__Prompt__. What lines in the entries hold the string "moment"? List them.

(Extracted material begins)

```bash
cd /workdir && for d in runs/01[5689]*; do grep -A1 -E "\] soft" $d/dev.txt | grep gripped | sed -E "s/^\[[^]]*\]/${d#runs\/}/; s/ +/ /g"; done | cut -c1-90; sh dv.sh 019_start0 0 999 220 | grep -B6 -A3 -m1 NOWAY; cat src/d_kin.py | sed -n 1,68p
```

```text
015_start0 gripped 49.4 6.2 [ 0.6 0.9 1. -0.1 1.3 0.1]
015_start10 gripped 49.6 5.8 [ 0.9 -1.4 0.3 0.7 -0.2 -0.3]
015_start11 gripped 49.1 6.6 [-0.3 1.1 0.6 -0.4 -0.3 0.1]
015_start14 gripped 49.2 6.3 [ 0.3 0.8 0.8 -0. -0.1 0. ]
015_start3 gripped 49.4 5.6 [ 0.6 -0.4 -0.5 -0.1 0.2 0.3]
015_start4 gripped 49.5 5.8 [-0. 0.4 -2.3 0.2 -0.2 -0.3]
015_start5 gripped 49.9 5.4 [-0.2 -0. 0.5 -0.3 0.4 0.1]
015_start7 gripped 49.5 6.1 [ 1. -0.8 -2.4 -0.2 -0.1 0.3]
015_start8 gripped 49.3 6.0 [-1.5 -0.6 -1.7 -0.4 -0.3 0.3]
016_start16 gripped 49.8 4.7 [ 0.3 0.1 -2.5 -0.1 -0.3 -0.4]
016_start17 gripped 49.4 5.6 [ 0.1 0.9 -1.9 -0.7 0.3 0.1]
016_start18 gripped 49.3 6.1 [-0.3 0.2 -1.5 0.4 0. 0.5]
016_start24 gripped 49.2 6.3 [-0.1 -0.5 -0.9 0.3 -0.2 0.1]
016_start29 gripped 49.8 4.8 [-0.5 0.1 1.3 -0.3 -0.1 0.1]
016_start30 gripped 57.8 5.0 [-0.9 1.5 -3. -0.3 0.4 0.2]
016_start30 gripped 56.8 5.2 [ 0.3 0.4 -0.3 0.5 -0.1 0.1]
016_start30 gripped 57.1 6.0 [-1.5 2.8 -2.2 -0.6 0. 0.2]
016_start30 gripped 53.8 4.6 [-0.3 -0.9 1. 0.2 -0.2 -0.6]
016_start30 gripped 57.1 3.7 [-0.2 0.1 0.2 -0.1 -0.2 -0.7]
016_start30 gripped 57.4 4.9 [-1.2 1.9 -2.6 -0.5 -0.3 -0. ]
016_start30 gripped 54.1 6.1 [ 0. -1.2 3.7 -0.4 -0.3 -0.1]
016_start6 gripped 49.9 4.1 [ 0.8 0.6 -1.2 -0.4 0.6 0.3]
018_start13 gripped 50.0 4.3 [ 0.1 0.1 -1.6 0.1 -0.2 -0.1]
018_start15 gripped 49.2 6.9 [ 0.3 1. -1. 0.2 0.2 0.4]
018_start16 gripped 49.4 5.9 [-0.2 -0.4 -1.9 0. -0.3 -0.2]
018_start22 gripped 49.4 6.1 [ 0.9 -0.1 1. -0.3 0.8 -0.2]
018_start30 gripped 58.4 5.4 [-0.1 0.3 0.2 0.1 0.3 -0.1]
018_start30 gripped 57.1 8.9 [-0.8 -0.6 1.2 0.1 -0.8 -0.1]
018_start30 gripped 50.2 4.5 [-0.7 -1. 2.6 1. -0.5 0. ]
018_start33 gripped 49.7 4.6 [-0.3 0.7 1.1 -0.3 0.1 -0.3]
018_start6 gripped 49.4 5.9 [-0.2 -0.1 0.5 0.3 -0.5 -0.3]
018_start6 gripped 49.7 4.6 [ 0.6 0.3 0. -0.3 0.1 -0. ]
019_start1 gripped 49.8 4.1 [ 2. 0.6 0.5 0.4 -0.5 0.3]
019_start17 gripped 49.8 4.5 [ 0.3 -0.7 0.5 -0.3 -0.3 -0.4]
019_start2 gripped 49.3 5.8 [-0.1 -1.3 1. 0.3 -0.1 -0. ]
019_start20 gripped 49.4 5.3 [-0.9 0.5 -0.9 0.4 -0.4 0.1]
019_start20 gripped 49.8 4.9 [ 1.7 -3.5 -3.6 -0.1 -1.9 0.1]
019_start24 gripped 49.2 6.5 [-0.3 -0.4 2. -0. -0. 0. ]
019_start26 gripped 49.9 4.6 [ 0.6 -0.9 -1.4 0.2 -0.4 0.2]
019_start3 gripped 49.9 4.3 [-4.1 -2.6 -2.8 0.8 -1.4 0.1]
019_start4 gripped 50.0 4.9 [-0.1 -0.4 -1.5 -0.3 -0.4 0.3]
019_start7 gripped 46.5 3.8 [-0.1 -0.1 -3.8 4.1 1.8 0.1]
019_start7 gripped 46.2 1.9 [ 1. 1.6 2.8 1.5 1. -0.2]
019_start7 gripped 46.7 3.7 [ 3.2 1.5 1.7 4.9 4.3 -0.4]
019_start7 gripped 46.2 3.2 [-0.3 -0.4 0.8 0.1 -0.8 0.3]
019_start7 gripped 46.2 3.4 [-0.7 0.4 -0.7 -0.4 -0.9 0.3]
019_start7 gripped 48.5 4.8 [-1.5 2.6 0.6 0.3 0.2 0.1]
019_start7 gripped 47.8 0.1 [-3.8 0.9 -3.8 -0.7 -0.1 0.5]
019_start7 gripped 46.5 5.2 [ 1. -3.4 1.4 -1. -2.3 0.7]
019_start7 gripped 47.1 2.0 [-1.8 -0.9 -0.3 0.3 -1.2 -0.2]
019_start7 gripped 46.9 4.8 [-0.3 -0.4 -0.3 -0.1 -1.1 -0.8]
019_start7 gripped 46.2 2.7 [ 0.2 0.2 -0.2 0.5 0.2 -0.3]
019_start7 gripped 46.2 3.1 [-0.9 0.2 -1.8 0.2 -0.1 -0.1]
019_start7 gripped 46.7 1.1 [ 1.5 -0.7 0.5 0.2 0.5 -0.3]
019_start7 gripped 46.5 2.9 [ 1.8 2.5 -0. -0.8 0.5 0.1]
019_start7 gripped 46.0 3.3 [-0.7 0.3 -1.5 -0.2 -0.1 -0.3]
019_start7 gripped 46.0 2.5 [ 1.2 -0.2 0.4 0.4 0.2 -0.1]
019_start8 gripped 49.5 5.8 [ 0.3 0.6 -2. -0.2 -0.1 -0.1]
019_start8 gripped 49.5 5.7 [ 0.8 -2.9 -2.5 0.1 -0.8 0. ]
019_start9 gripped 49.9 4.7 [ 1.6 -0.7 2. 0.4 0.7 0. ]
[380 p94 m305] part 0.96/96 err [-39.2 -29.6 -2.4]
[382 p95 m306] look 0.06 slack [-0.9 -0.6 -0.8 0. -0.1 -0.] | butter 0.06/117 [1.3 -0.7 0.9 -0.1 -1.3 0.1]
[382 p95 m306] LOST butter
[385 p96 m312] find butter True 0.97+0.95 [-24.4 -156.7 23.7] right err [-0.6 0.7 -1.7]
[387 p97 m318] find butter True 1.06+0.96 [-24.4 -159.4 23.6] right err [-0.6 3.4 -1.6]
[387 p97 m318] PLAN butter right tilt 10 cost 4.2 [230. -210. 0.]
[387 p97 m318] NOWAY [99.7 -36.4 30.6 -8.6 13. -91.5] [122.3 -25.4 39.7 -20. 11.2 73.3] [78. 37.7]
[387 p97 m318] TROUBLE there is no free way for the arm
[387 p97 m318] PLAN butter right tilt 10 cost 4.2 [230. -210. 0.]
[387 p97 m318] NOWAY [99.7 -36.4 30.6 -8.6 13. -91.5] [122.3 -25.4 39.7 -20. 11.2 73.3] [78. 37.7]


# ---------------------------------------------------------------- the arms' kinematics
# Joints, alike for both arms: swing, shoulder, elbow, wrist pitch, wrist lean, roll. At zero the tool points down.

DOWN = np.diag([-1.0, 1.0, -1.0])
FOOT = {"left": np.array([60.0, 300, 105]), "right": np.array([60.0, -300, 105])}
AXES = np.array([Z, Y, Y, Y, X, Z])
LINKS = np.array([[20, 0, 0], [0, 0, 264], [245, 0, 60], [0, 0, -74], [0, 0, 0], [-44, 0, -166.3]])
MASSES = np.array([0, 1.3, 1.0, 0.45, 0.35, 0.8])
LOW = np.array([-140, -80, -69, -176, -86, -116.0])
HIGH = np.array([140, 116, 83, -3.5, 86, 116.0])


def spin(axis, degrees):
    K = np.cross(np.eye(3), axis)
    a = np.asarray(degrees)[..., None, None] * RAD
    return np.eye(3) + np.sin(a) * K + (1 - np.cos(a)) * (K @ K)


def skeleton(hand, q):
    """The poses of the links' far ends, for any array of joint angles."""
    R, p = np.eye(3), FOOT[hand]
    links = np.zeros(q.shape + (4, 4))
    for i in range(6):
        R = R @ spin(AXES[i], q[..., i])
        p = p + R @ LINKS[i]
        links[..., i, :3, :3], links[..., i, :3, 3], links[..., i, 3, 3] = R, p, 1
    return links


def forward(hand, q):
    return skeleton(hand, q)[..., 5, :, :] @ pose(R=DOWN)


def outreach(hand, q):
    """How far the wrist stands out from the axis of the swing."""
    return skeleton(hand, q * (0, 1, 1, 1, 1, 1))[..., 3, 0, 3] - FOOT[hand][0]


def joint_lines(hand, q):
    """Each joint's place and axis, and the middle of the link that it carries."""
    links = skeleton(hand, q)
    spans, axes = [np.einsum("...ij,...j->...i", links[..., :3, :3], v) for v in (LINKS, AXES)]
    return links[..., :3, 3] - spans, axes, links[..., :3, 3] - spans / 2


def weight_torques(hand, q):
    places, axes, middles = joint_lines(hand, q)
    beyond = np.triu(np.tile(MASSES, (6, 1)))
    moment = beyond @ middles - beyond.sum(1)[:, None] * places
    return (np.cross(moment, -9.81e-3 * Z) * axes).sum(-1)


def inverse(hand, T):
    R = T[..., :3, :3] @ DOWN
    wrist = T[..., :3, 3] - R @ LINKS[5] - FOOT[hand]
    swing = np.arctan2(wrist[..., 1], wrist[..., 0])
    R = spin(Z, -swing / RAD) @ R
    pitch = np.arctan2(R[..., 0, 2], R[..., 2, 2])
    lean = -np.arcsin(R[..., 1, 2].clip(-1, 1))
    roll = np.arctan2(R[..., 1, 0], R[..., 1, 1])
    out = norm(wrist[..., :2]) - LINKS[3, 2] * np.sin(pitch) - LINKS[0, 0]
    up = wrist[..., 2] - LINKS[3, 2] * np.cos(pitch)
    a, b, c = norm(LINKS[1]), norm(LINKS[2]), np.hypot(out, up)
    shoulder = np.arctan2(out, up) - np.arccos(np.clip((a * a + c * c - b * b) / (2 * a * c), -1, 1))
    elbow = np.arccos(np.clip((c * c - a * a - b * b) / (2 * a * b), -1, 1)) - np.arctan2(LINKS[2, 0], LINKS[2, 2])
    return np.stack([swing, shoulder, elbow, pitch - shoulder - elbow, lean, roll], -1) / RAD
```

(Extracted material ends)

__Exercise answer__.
    moment = beyond @ middles - beyond.sum(1)[:, None] * places
    return (np.cross(moment, -9.81e-3 * Z) * axes).sum(-1)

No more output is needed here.